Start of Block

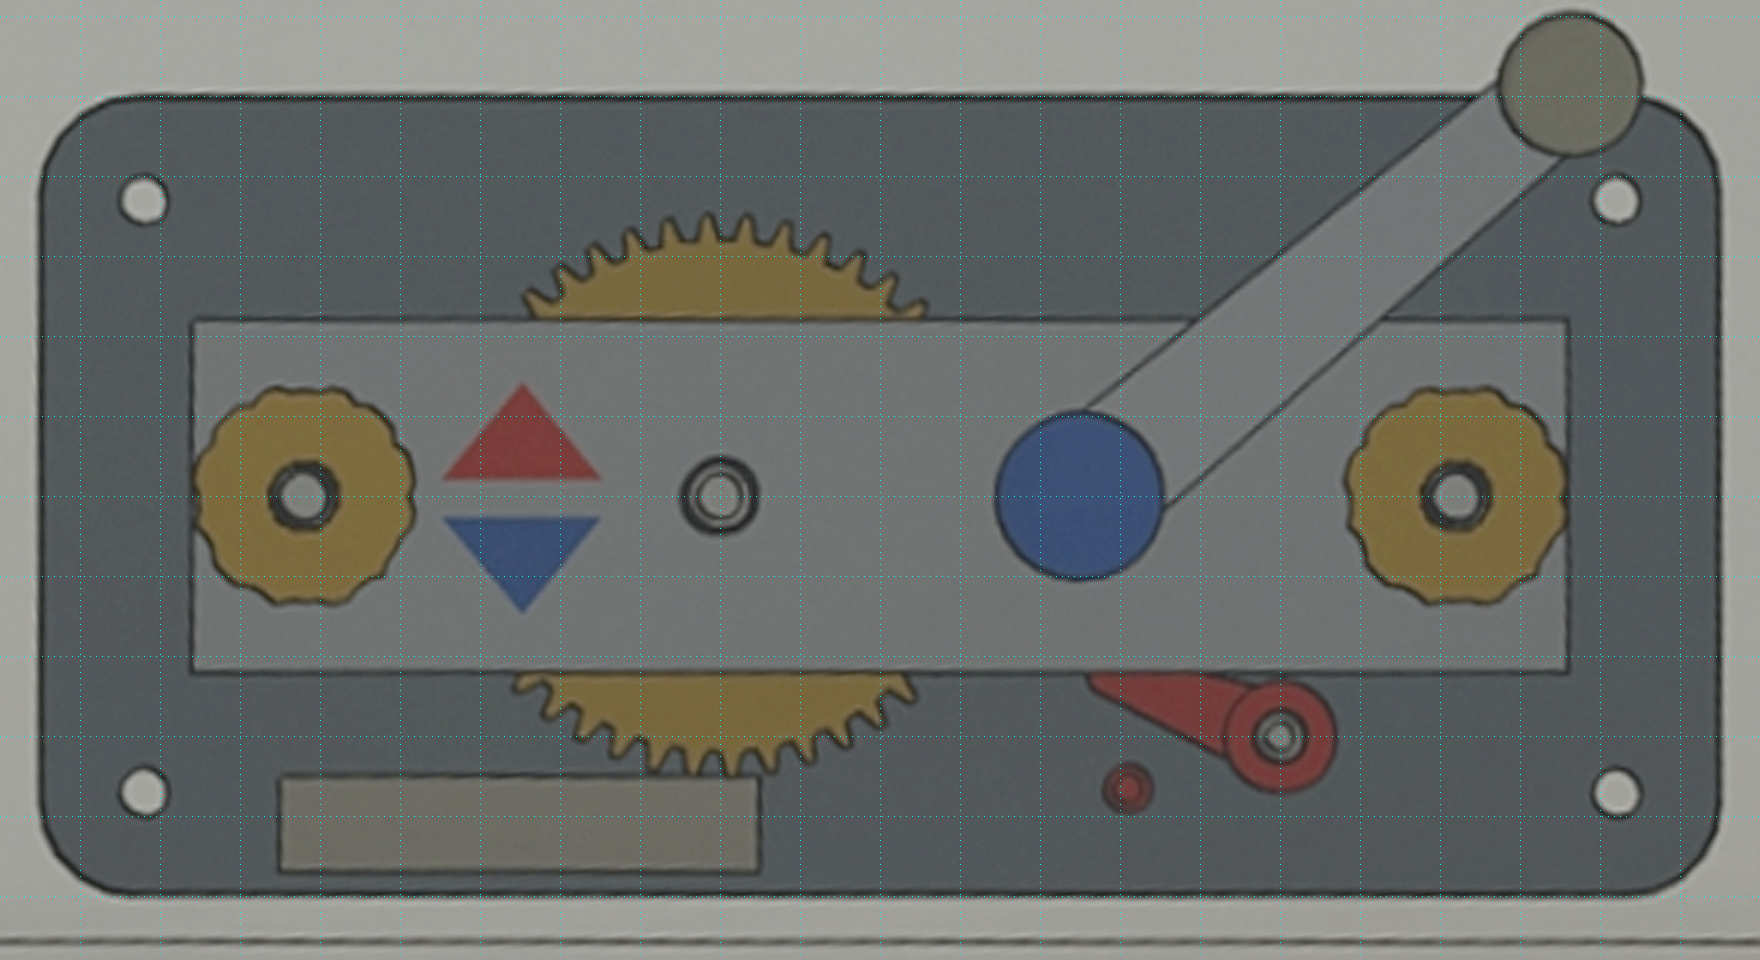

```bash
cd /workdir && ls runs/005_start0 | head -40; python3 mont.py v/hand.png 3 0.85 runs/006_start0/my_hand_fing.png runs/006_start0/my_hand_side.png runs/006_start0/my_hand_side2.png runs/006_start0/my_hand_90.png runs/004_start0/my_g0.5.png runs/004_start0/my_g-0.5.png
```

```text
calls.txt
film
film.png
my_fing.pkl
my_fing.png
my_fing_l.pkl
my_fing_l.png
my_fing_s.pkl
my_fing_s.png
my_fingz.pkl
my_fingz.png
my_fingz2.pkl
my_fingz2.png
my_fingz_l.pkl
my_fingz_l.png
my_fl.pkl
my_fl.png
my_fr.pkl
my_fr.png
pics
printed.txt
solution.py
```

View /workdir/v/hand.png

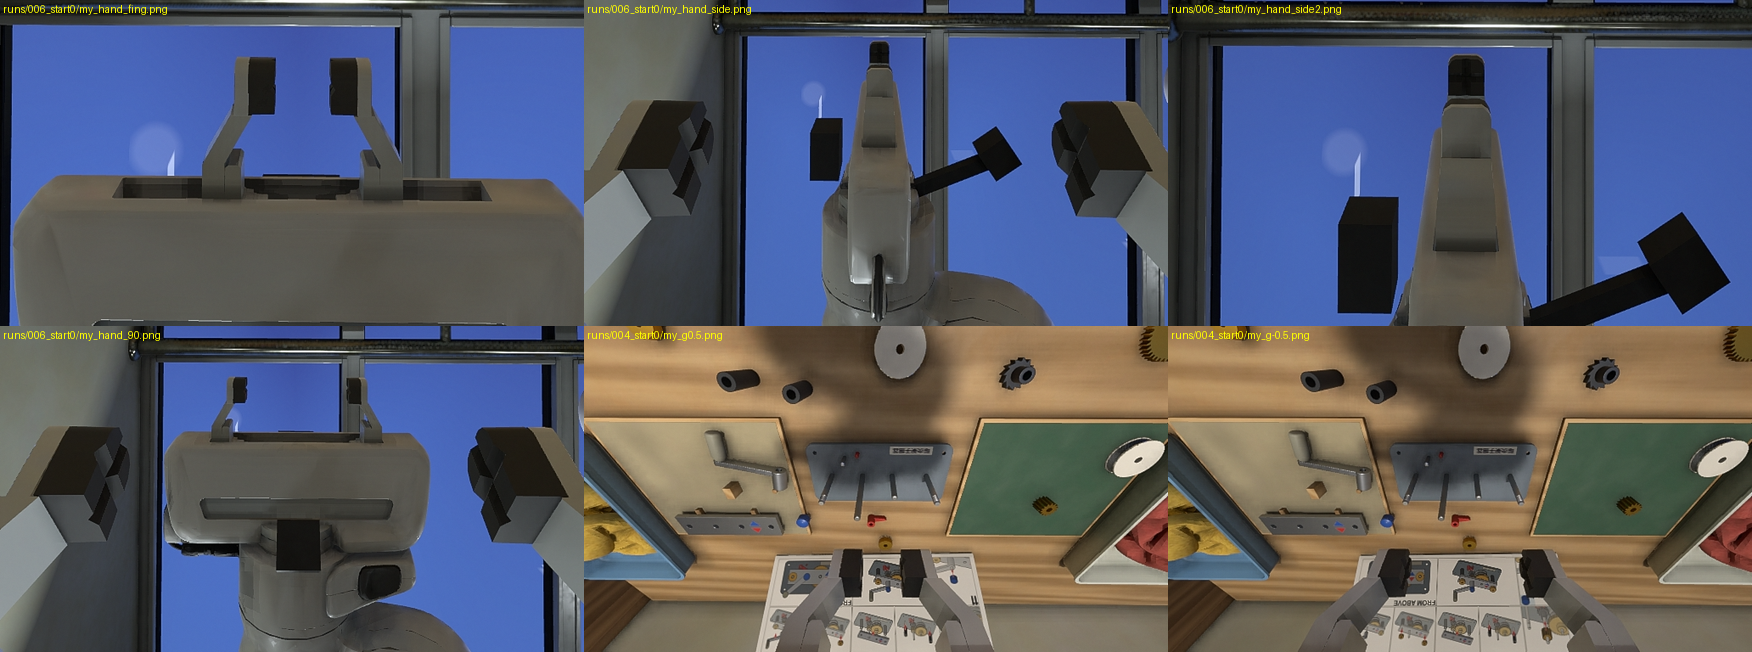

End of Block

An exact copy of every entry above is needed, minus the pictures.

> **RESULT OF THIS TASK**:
```bash
cd /workdir && ls runs/005_start0 | head -40; python3 mont.py v/hand.png 3 0.85 runs/006_start0/my_hand_fing.png runs/006_start0/my_hand_side.png runs/006_start0/my_hand_side2.png runs/006_start0/my_hand_90.png runs/004_start0/my_g0.5.png runs/004_start0/my_g-0.5.png
```

```text
calls.txt
film
film.png
my_fing.pkl
my_fing.png
my_fing_l.pkl
my_fing_l.png
my_fing_s.pkl
my_fing_s.png
my_fingz.pkl
my_fingz.png
my_fingz2.pkl
my_fingz2.png
my_fingz_l.pkl
my_fingz_l.png
my_fl.pkl
my_fl.png
my_fr.pkl
my_fr.png
pics
printed.txt
solution.py
```

View /workdir/v/hand.png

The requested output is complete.